Он идет к портрету Карла Маркса, достает из-за него рукопись романа, кладет ее на стол и разглаживает пальцами помятые листки. При двойном свете электричества и зари, лицо его кажется старше своих лет, морщины бороздят лоб и щеки, опухшие веки слезятся. Кривая усмешка все еще бродит в углу тонких губ. Она точно заблудилась на этом измученном лице.
Несколько раз Алексей Васильевич перевертывает страницы справа налево, слева направо. Потом берет их все, сжимает цепкими, похолодевшими пальцами — на мгновение сердце падает куда-то вниз, в прорву. Еще одно усилие…
Чепуха, боже, какая чепуха!
Пальцы разжимаются.
Он снова разглаживает рукопись — край ее надорван,— ничего. И осторожно прячет за портрет. Чепуха. Все чепуха. Чеховская реникса {75}. Запаситесь терпением — продолжение следует.
Акация заполонила город — некуда деваться от нее, так пьян ее дух и похотлив. На улицах только мороженщики, папиросники-мальчишки, постовые красноармейцы у советских зданий, собаки и полуденная пыль.
Время от времени гуськом по окраинному переулку проходят персиянки в цветных шелковых чадрах, скрывающих их стан и головы и подхваченных у маленьких проворных ног.
Они идут и не перестают говорить, не понижая, не повышая голоса, все на одной и той же металлической ноте выщелкивают короткие слова. Точно большие, жирные, в райском опереньи птицы. Черный глаз нет-нет и блеснет из затененного убежища — из-под прямой брови.

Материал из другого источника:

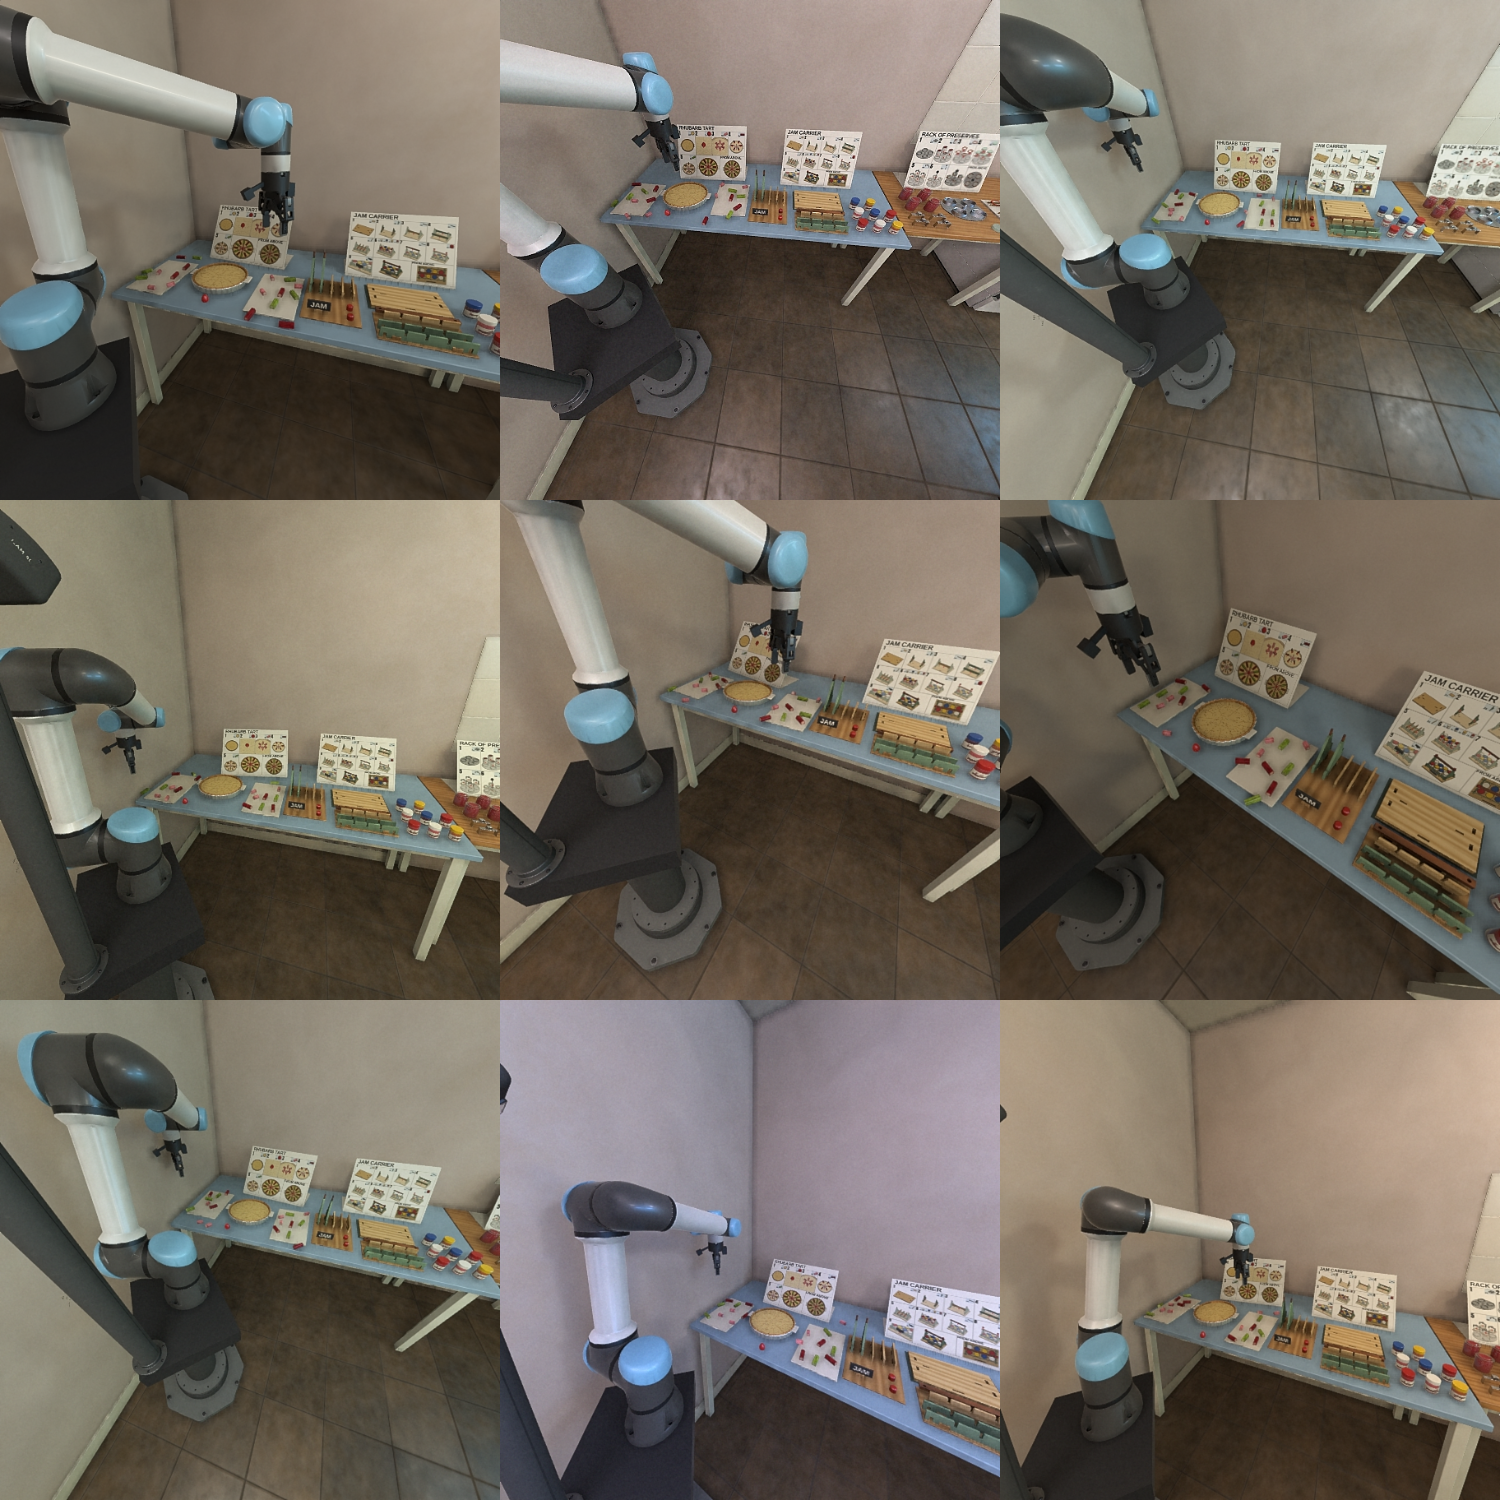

Все запрятались по домам, измышляют обеденное варево, те, что «на домашнем труде», сидят в учреждениях, заняты плановой работой, круто поворачивают государственную машину, строят новую жизнь, налегают грудью, думают, обсуждают, отдают делу последние крупицы фосфора и изнемогают от жары и мух.
Трудовой день, скрипя, идет за полдень.